104. Favorite type of sock? Uh, black?
105. Do you have any piercings? Just in my ears.
106. Do you like dogs? Very much so.
107. Do you get along with other people's parents? I suppose. I'm not exactly friends with any of them, though.
108. Would you eat human flesh for money? If everything was clean and fully-cooked, and the person was dead anyway, and it was enough money to be worth the attention, then, yeah, what the hell.
109. Have you ever seen Nine Inch Nails in concert? No, but at least I know who they are.
110. Who of your friends can tell anything to you? Uh, Peter, maybe?
111. Pancakes or waffles? Mmm... waffles.
112. Do you want to talk to anyone right now? Not particularly.
113. Would you have sex before marriage? Why or why not? Would and have. Some people don't like that, but I don't particularly care.
114. What is your dream job? That's a really good question. If I ever figure it out, I'll let you know.
115. Do you wear perfume? Hardly ever.
116. Who is the fattest person you know? Uh... there's a Drama student who was rather large...

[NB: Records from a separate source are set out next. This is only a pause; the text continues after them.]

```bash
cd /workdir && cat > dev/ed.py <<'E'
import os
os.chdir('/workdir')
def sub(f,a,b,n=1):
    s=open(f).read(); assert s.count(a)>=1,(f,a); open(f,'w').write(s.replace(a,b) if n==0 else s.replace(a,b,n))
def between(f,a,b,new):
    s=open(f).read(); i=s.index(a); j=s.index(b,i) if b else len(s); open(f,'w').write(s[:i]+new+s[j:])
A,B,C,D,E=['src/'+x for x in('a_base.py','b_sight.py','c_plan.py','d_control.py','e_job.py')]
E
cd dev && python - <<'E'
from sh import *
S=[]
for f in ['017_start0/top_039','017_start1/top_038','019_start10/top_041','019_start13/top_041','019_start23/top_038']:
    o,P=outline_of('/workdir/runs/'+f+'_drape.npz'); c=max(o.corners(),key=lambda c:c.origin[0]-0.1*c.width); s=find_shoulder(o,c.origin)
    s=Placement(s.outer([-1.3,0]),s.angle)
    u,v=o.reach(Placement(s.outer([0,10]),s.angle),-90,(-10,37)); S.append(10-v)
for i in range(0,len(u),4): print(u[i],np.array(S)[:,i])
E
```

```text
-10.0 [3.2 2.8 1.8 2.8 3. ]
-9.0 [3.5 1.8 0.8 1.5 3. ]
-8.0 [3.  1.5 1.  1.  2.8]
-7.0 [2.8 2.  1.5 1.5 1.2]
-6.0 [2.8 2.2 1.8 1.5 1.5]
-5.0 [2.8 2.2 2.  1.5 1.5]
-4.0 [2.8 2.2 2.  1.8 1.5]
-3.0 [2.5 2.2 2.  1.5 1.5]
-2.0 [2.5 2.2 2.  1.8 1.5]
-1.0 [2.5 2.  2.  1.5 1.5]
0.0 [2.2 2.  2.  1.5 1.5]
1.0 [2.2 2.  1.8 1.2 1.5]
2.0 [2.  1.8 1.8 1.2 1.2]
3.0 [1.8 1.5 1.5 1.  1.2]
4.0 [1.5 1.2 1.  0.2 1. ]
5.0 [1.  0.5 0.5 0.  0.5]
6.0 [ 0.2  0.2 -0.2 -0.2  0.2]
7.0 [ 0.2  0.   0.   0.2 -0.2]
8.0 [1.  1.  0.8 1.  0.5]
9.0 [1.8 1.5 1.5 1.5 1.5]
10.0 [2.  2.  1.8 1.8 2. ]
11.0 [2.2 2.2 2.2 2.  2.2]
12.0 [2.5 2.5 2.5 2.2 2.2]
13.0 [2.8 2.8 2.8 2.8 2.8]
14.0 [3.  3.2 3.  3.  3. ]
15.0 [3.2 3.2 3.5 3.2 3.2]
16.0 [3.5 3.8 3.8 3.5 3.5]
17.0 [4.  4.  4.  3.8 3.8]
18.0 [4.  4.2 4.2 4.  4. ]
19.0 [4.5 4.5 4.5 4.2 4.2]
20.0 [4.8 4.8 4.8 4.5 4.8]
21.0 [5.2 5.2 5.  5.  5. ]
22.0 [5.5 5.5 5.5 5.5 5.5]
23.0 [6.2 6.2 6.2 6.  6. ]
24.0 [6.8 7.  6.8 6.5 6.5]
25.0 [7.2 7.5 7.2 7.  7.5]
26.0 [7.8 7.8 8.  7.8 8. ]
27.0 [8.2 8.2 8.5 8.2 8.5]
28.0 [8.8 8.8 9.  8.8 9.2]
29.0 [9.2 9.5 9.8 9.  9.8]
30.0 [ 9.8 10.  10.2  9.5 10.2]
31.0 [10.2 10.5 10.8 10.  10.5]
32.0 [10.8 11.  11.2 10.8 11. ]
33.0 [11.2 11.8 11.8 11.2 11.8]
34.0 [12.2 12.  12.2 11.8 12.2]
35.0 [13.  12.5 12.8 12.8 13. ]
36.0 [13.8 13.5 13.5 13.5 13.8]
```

117. How are you feeling right now? Ansty, and a little cold.
118. Do you brush and floss? Yes, but generally not together. I only floss when I have stuff stuck in my teeth.
119. Do you believe in aliens? Do I believe that life exists somewhere else in the universe? Yes. Do I believe that there are little green men abducting people and giving them anal probes? No.
120. What is your hair color? Blonde.
121. What's the most common name you know? Alex, probably.
122. What's the longest car ride/road trip you've been on? Probably driving to and from Vancouver in one day each.
123. When do you go to bed? When I manage to make myself. I'm no good at going to bed.
124. Who do you talk to most on the phone? Uh... I don't know. Joyce?
125. Do you believe in love? Sure.
126. What is your biggest weakness? Caffeine. And sugar.
127. Who is the stupidest person you know? I could nominate a few people for the category of "not that bright," but I don't know anybody really stupid, I don't think...
128. Who do you have a crush on now? Nobody. My boyfriend?
129. Do you sleep naked? No. It's not comfortable to me.
130. Love or like? As in, which do I prefer? It kind of depends on the person... Like, I guess?
131. Have you ever cut off a limb? Only of a gingerbread man.
132. When you looked at yourself in the mirror today, what was the first thing
you thought? I hate my bangs.
133. What size shoe do you wear? Women's size 10.
134. What's your favorite car? I don't know... I'd like a Civic hybrid for my next car, if I could, though.
135. Have you ever had a crush on the same sex? No.
136. Have you ever been dumped? Kind of.
137. Best body type? On a guy? Uh, is sleek a body type?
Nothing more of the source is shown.